Haftbefehl gegen die „Mutter der Nation“
Wenige Kilometer entfernt, im Brüsseler Stadtparlament: Auch dort formiert sich Widerstand von Burundern. Belgische Abgeordnete haben Exil-Burunderinnen eingeladen, um über ihre Angst vor einem neuen Krieg und dessen Folgen für die Frauen im Land zu sprechen. Die Reihen sind gut gefüllt.
Unter den Rednerinnen ist Marguerite Barankitse: In Burundi wird sie Maggy genannt und als Mutter der Nation verehrt. Mit zahlreichen internationalen Preisen wurde sie für ihr soziales Engagement in dem ostafrikanischen Land ausgezeichnet. Während des Bürgerkrieges zwischen 1993 und 2000 rettete sie mit ihrer Organisation Shalom unzähligen Menschen das Leben.
Heute wird Barankitse nicht müde, soziale Ungerechtigkeiten im Land anzuprangern. Nachdem sie in Bujumbura demonstriert hatte, gab es einen Haftbefehl. Einen Monat lang versteckte sie sich. "Ich sagte mir: Dieser Präsident wird zur Vernunft kommen und auf ein drittes Mandat verzichten." Aber aus dem Exil könne sie mehr tun. Mitte Juni floh sie nach Brüssel. "Und hier rufe ich mit lauter und starker Stimme: Mein Land leidet, ich werde nicht schweigen."

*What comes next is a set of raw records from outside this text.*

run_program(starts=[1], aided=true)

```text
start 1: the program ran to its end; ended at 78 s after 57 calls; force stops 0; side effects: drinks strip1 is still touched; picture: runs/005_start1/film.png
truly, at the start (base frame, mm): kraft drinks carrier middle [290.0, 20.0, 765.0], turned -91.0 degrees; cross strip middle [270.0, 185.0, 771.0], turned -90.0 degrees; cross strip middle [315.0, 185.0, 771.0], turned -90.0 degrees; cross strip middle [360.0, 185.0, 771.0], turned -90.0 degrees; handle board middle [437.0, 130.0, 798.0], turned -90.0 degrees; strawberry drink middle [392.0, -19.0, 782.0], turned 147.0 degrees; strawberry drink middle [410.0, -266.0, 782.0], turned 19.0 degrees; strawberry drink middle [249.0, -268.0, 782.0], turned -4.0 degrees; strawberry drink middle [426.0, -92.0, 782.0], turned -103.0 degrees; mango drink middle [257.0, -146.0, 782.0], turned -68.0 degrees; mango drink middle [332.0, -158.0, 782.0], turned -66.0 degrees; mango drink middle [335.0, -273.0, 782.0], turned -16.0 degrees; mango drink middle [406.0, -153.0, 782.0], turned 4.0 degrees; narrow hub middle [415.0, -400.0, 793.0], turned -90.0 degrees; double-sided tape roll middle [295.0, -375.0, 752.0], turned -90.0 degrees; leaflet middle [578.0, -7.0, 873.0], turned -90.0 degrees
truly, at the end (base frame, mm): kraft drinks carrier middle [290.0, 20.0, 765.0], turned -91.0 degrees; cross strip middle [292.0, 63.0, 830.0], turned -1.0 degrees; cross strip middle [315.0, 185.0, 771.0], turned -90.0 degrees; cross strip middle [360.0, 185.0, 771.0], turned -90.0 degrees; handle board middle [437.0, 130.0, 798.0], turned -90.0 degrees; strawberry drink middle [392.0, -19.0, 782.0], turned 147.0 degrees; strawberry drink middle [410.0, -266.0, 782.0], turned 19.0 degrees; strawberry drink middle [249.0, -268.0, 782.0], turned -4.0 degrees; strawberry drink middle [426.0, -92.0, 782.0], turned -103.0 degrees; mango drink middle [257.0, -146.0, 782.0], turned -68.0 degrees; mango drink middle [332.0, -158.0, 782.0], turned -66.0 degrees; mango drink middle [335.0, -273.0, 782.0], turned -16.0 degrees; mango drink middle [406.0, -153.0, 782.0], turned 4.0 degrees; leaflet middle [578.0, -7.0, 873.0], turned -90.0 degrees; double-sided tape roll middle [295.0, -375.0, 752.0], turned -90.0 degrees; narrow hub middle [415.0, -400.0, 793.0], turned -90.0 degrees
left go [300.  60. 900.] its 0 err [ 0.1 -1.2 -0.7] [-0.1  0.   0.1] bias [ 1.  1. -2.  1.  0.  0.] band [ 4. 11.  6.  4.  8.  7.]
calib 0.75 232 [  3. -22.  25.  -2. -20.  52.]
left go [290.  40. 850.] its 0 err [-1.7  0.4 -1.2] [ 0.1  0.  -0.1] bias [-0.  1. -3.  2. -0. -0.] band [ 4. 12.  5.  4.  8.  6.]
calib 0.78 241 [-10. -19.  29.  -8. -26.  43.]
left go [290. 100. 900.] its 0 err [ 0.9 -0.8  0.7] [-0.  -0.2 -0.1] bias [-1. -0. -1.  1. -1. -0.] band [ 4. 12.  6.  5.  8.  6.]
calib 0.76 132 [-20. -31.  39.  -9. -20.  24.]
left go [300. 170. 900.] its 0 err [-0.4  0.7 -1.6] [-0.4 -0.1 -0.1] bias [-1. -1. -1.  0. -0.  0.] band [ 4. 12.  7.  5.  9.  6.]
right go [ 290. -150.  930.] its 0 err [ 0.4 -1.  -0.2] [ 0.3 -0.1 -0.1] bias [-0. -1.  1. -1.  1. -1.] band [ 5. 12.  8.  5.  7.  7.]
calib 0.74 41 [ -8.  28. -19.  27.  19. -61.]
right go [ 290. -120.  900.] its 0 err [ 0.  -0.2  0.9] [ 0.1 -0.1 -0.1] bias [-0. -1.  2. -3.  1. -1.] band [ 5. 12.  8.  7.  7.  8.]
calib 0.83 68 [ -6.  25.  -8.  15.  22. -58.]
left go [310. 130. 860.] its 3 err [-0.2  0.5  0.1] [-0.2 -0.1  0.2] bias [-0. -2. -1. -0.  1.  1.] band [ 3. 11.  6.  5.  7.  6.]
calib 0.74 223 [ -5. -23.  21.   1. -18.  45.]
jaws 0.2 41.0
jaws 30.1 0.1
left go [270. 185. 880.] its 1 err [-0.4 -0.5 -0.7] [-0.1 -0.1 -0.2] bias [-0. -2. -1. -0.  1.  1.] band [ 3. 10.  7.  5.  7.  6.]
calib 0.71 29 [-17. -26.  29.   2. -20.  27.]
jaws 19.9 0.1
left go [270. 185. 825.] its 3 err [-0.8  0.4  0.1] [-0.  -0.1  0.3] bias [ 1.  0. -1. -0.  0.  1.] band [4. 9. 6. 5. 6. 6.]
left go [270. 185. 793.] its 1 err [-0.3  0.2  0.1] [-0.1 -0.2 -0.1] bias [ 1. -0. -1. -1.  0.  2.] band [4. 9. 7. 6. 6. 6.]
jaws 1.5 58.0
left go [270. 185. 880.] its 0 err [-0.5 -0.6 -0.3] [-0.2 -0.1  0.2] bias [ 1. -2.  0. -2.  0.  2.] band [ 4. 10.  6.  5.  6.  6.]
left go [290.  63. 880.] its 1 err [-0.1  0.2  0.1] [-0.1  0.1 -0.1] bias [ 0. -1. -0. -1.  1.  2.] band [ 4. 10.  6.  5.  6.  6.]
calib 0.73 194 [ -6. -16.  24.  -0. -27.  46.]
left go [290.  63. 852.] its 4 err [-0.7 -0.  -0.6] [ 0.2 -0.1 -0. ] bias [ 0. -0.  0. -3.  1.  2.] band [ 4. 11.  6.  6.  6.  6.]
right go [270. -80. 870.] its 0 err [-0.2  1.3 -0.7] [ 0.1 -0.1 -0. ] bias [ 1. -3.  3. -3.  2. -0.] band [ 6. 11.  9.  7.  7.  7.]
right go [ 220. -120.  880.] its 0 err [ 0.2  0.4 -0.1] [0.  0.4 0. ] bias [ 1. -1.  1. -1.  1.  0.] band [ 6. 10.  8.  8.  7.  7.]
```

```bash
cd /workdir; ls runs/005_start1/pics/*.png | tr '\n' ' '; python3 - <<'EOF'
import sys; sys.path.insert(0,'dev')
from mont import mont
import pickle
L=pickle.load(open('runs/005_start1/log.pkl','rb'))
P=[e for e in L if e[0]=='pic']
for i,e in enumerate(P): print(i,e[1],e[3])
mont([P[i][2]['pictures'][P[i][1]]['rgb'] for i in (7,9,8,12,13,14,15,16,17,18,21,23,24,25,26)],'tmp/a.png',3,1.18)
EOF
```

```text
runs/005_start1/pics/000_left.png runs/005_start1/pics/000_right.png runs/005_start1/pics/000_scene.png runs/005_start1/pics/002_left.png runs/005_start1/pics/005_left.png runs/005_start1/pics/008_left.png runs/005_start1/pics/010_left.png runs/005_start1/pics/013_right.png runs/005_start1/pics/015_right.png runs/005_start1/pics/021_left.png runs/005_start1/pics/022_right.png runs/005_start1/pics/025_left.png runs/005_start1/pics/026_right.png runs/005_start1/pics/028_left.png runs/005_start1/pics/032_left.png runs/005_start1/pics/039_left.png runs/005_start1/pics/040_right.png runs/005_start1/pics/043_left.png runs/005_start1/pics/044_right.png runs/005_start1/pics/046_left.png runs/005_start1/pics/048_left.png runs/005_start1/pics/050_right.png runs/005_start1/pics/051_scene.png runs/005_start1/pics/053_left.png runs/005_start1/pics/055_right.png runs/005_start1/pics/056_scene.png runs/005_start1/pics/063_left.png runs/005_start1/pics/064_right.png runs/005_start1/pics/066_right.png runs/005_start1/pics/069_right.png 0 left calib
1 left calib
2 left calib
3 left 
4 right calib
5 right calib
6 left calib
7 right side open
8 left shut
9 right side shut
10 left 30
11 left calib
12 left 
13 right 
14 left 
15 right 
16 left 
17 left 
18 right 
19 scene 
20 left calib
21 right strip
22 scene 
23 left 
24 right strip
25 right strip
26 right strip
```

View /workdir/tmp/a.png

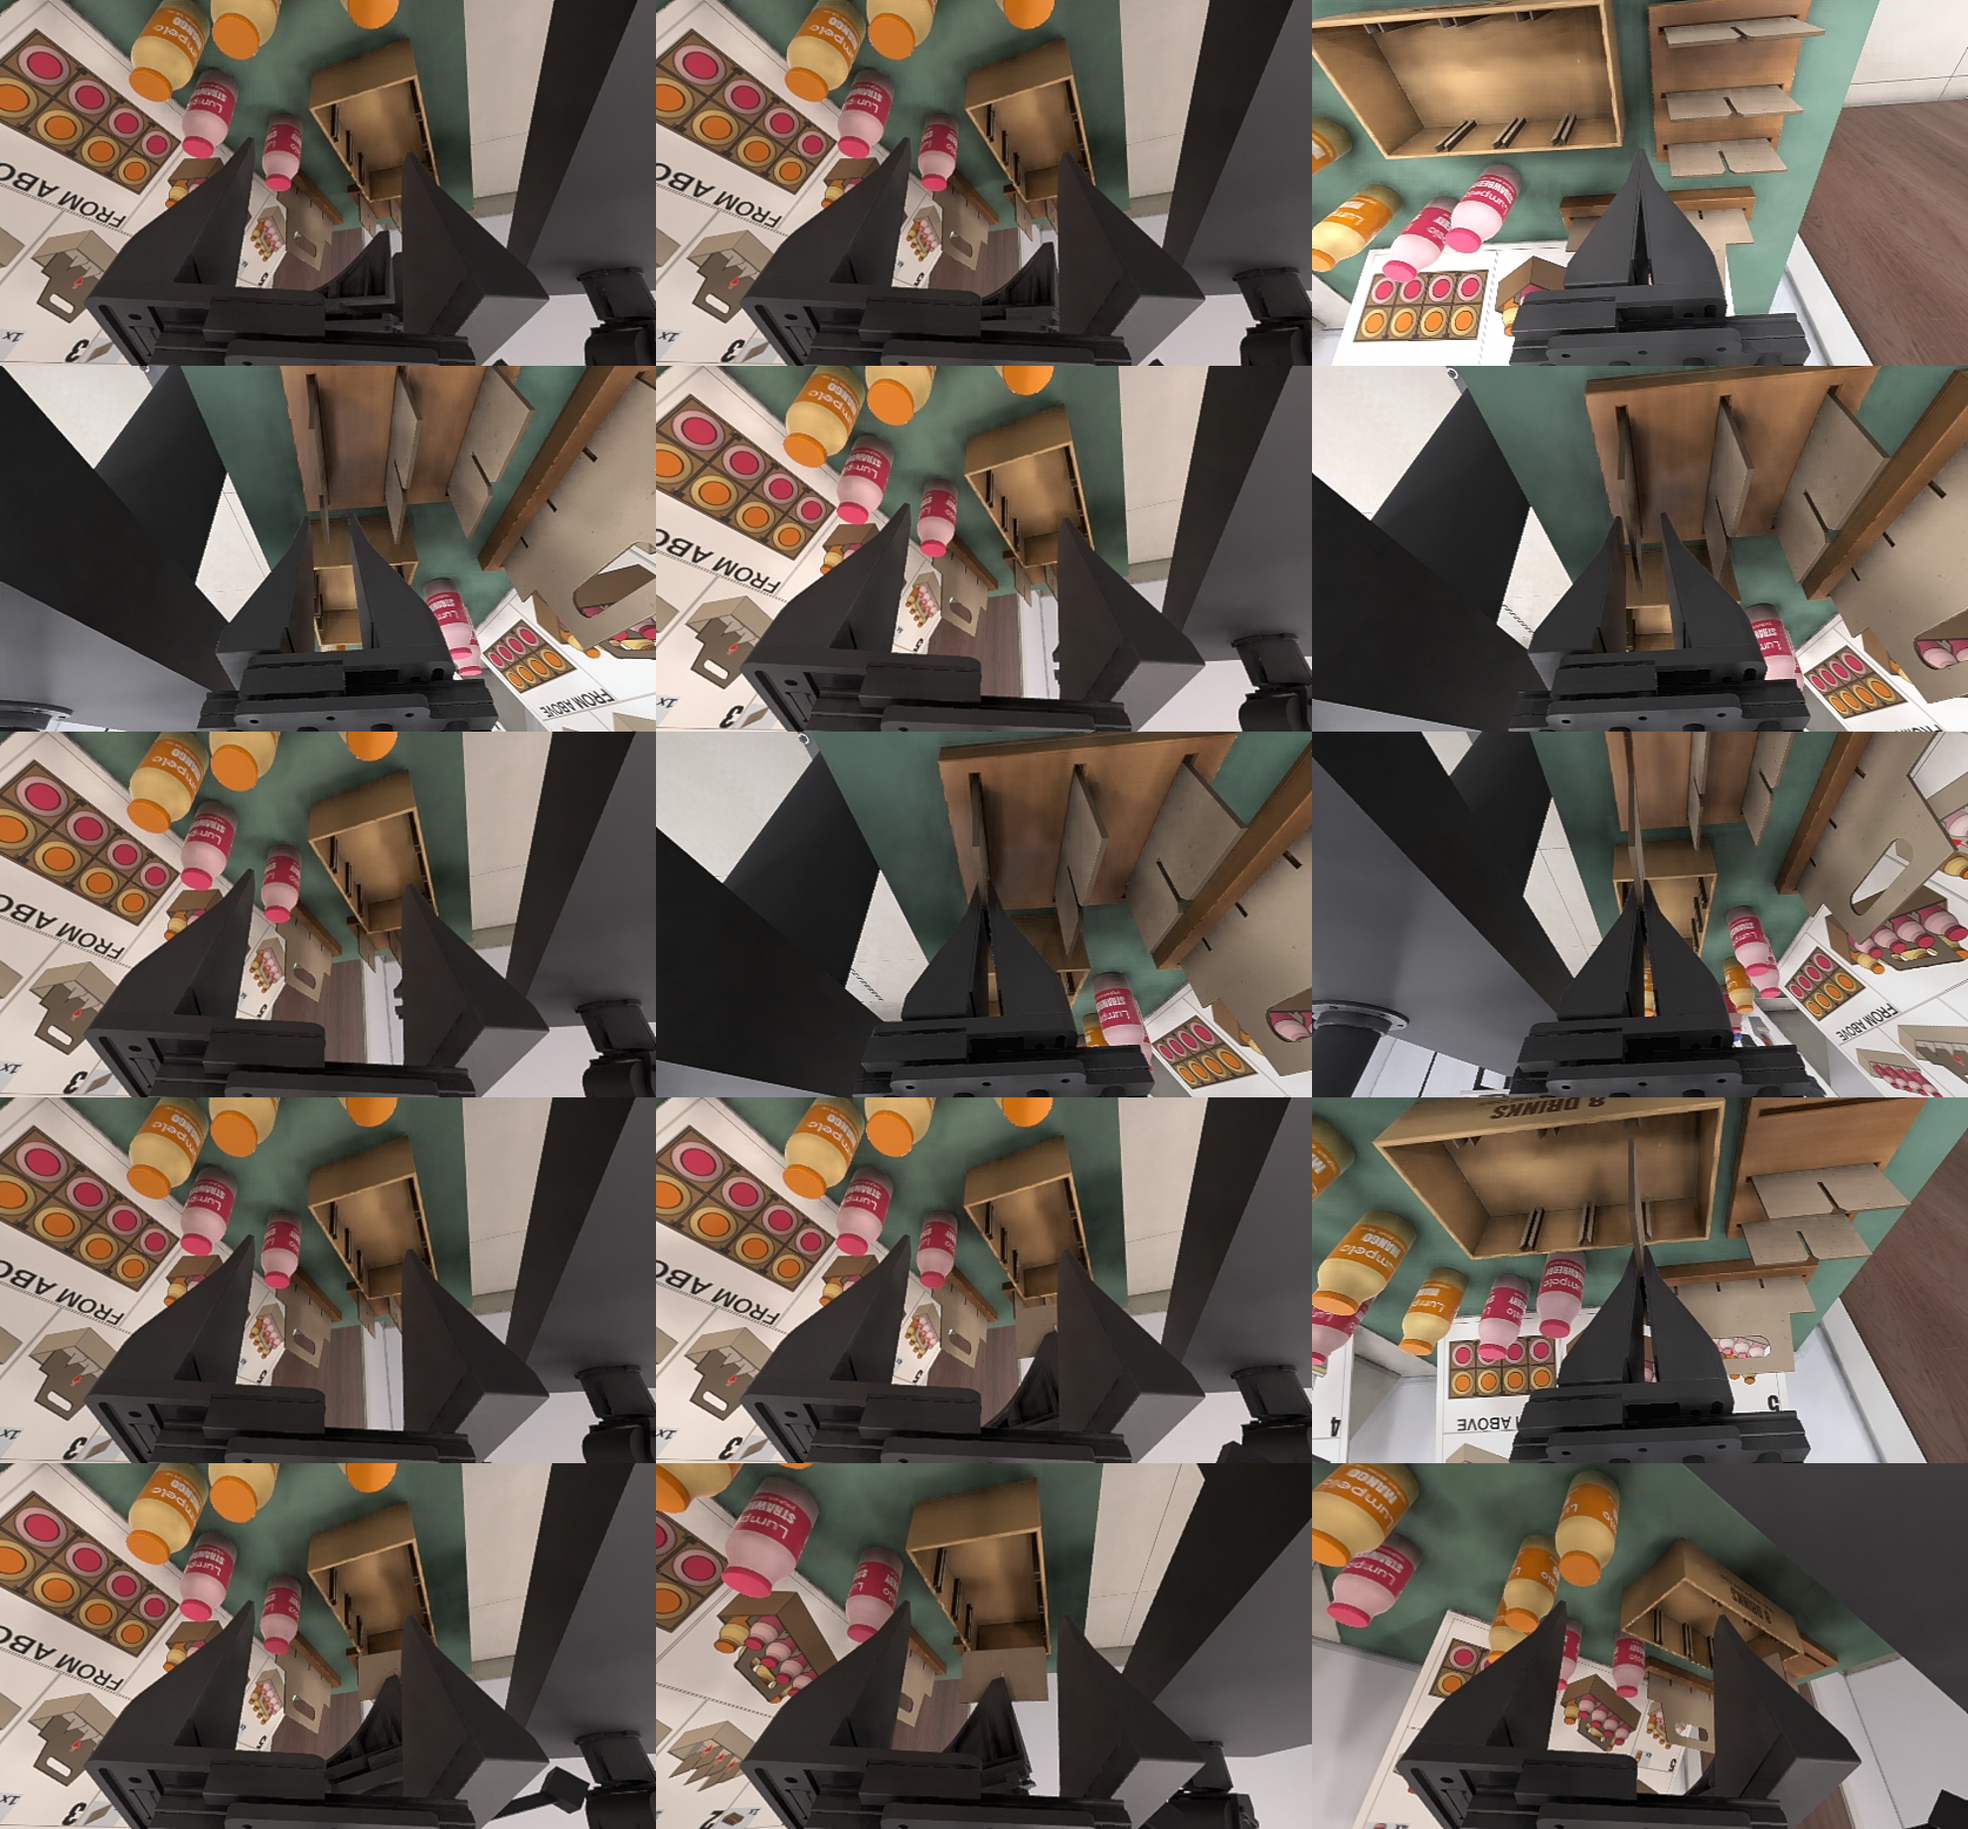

Oppositionsarbeit über Umwege
Barankitses glühenden Appell an die Regierung, sich auf Verhandlungen einzulassen, verfolgt auf der Zuhörertribune Aimé Magera. Er ist Sprecher von Agathon Rwasa, der die Oppositionspartei Nationale Befreiungskräfte (FNL) anführt. Rwasa steht in Burundi unter Hausarrest und muss sich auf Magera im tausende Kilometer entfernten Brüssel verlassen. "Natürlich ist das für mich irgendwie seltsam", sagt Magera. "Vor allem, wenn ich die Bilder der Demonstrationen in meiner Heimat sehe, oder die Festnahmen." Zurück könne er nicht, er fürchte um sein Leben, solange die aktuelle Regierung im Amt sei.
Auch der burundische Parlamentspräsident Pie Ntavyohanyuma und der zweite Vize-Präsident Gervais Rufyikiri sind kürzlich nach Brüssel geflohen. Sie hatten innerhalb der Führungszirkel Verbündete gegen eine dritte Amtszeit von Pierre Nkurunziza mobilisiert. Jetzt sind sie vorsichtig. Ein Interview? "Vielleicht nach der Wahl", sagt Rufyikiri am Telefon.
Unterstützung von der ehemaligen Kolonialmacht
Dass so viele Burunder Zuflucht in Belgien suchen, hängt mit den engen Beziehungen beider Länder zusammen: Belgien ist ehemalige Kolonialmacht und heute wichtigster Geldgeber. Das Vorgehen von Präsident Nkurunziza hat Belgien scharf kritisiert und inzwischen Hilfsgelder eingefroren.
Die Brüsseler Abgeordnete Isabelle Durant von der Ecolo-Partei sieht es als Pflicht, den Exil-Burundern in dieser schweren Situation beizustehen. "Wir müssen ihre Treue zur Demokratie unterstützen und ihnen dabei helfen, andere von ihren Ansichten zu überzeugen."
Bewaffneter Widerstand?
Zurück im Kulturcafé. Journalist Bob Rugurika gibt sich kämpferisch gegen die Regierung - unter dem zustimmenden Nicken seiner Tischnachbarn. "Sie haben das Land an den Rand des Abgrunds geführt, in eine Situation der absoluten Unsicherheit." Aber nach vielen Gespräche mit europäischen Diplomaten in den vergangenen Wochen geht auch ihm ein wenig der Optimismus verloren. Nkurunziza hat sich bislang auf keinerlei substantielle Verhandlungen eingelassen - trotz der Kritik sämtlicher internationaler Akteure. Die internationale Gemeinschaft sei ratlos und ohne deren Hilfe werde wohl auch die Opposition früher oder später zum bewaffneten Widerstand übergehen, glaubt Rugurika.
Doch er gibt die Hoffnung nicht auf, sei sogar bereit zu sterben, sagt er. Zum Abschluss zeigt er noch einen Tweet, mit der ihn eine regierungsnahe Organisation offenbar diffamieren wollte: Bob Rugurika sei am Brüsseler Flughafen wegen Drogenbesitzes festgenommen worden. Der Journalist lacht herzlich. Von so etwas lässt er sich nicht einschüchtern.